It has been a tense time for the Cardano community as two projects – the SundaeSwap DEX and project incubator CardStarter – took their feud to court. Charles Hoskinson expressed his disappointment and urged other young builders to do better.
However, during an episode of the Sean Kim show, the technologist was more upbeat. What’s more, Hoskinson revealed which crypto uses cases he was most excited about.
My Heart “Algo” On
Hoskinson was quick to reply that he thought algorithmic stablecoins were “super cool,” as they allowed monetary policy to be separated. The Cardano founder claimed that while Bitcoin served as a store of value, it wasn’t “attractive” as a means of exchange or a unit of account. Furthermore, Hoskinson theorized how algorithmic stablecoins could play a role in El Salvador – where dollars are still in use.
“I think El Salvador is the first one that’s going to have to contend with this…so people are still making dollars, there’s still a lot of cash floating around – they just made it easy to exchange dollars for Bitcoin and back.”

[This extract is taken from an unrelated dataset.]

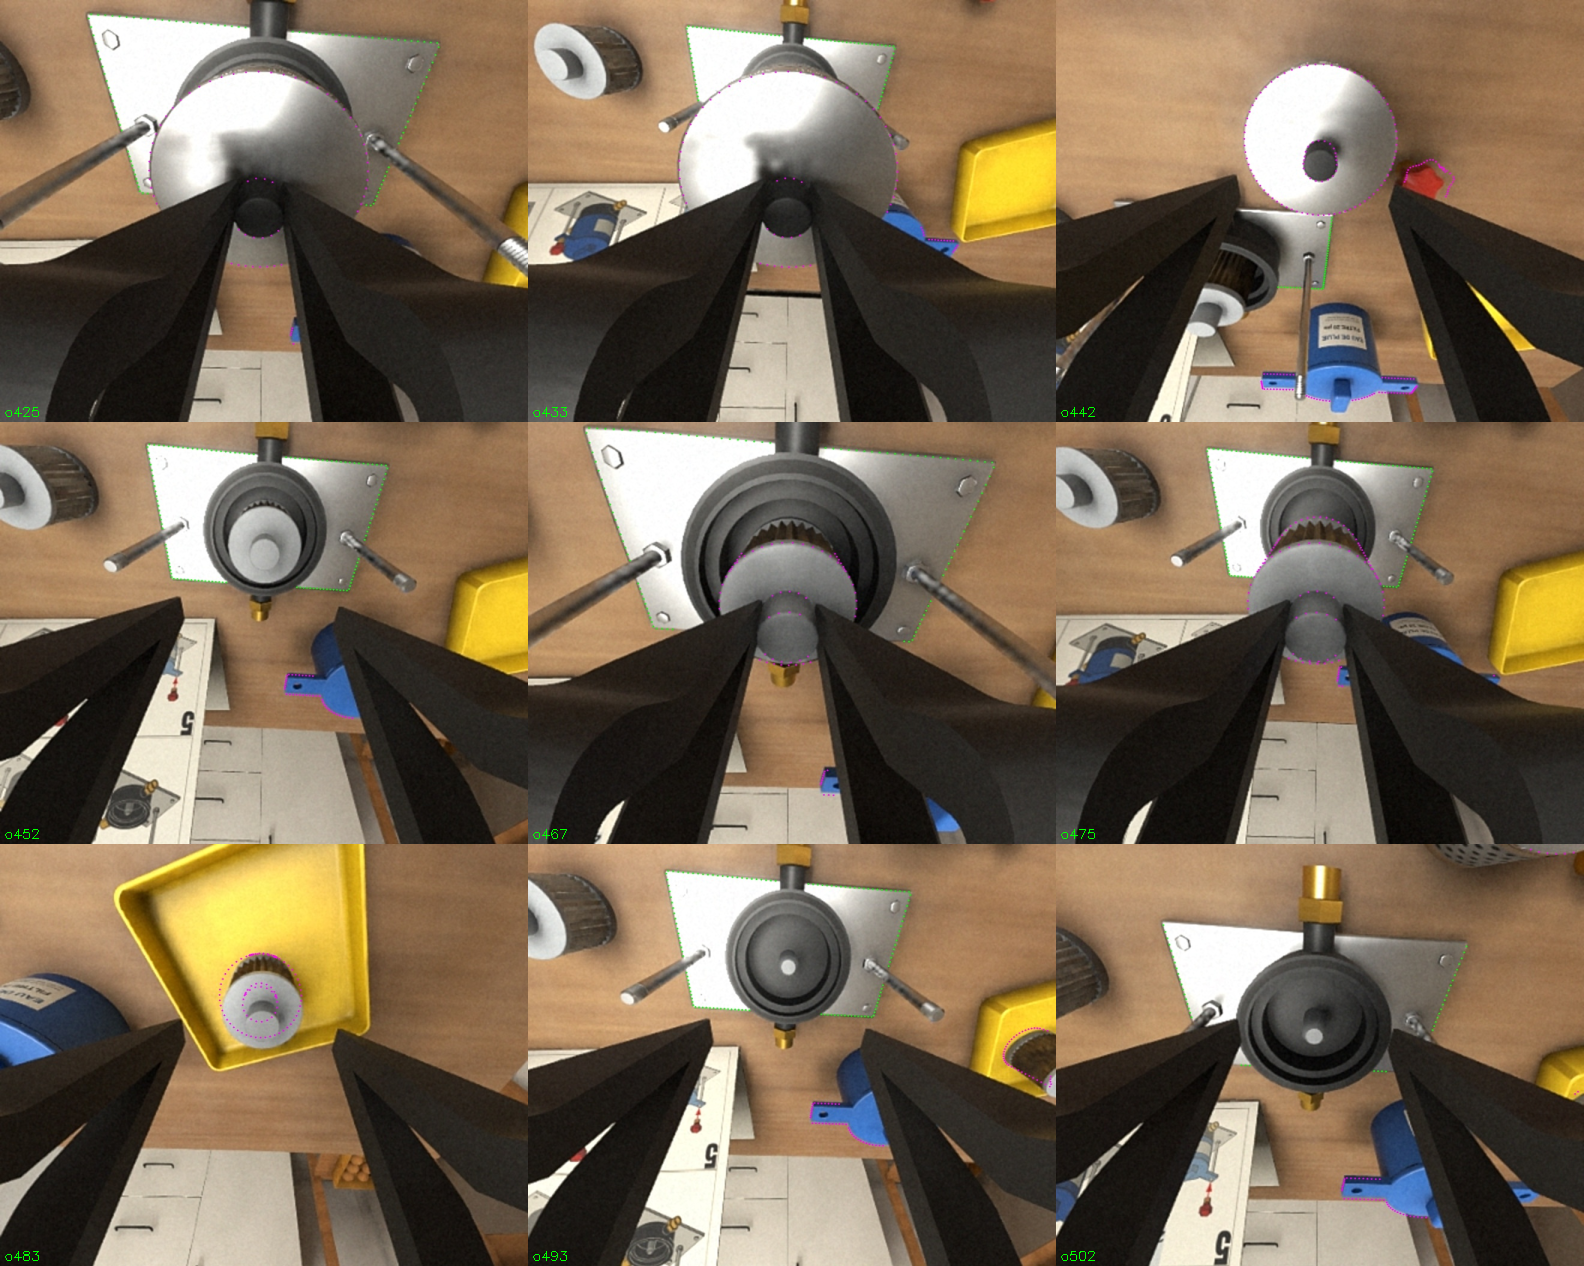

“What if, you could take Bitcoin and create a dollar-like stablecoin for Bitcoin – an algorithmic stablecoin from that?”
Hoskinson reminded viewers of Djed, an algorithmic stablecoin backed by crypto which Cardano’s developer arm IOG created. The Cardano founder suggested that the same principle could apply to other crypto assets too.
Looking at countries like El Salvador and Argentina, Hoskinson noted that investing in deflationary assets was helpful to fight inflation and for people to “hide their money.”
“Peer” bear with me
Another development that he found exciting- Hoskinson said that 2022 would see his team accomplish peer-to-peer lending into Africa. He believed that enabling the flow of value from the “developed world” to the “developing world” would help standardize interest rates – and ultimately bring them down.
ADA up the facts
All said and done, however, bulls are waiting for ADA’s rally.
According to Coinbase, ADA was trading at $1.03 near press time, having fallen by 3.44% in the last 24 hours. In one month, the coin has dropped by 34.41%.
However, trading activity leaned heavily towards buying, and the typical hold time amongst Coinbase investors was about 94 days.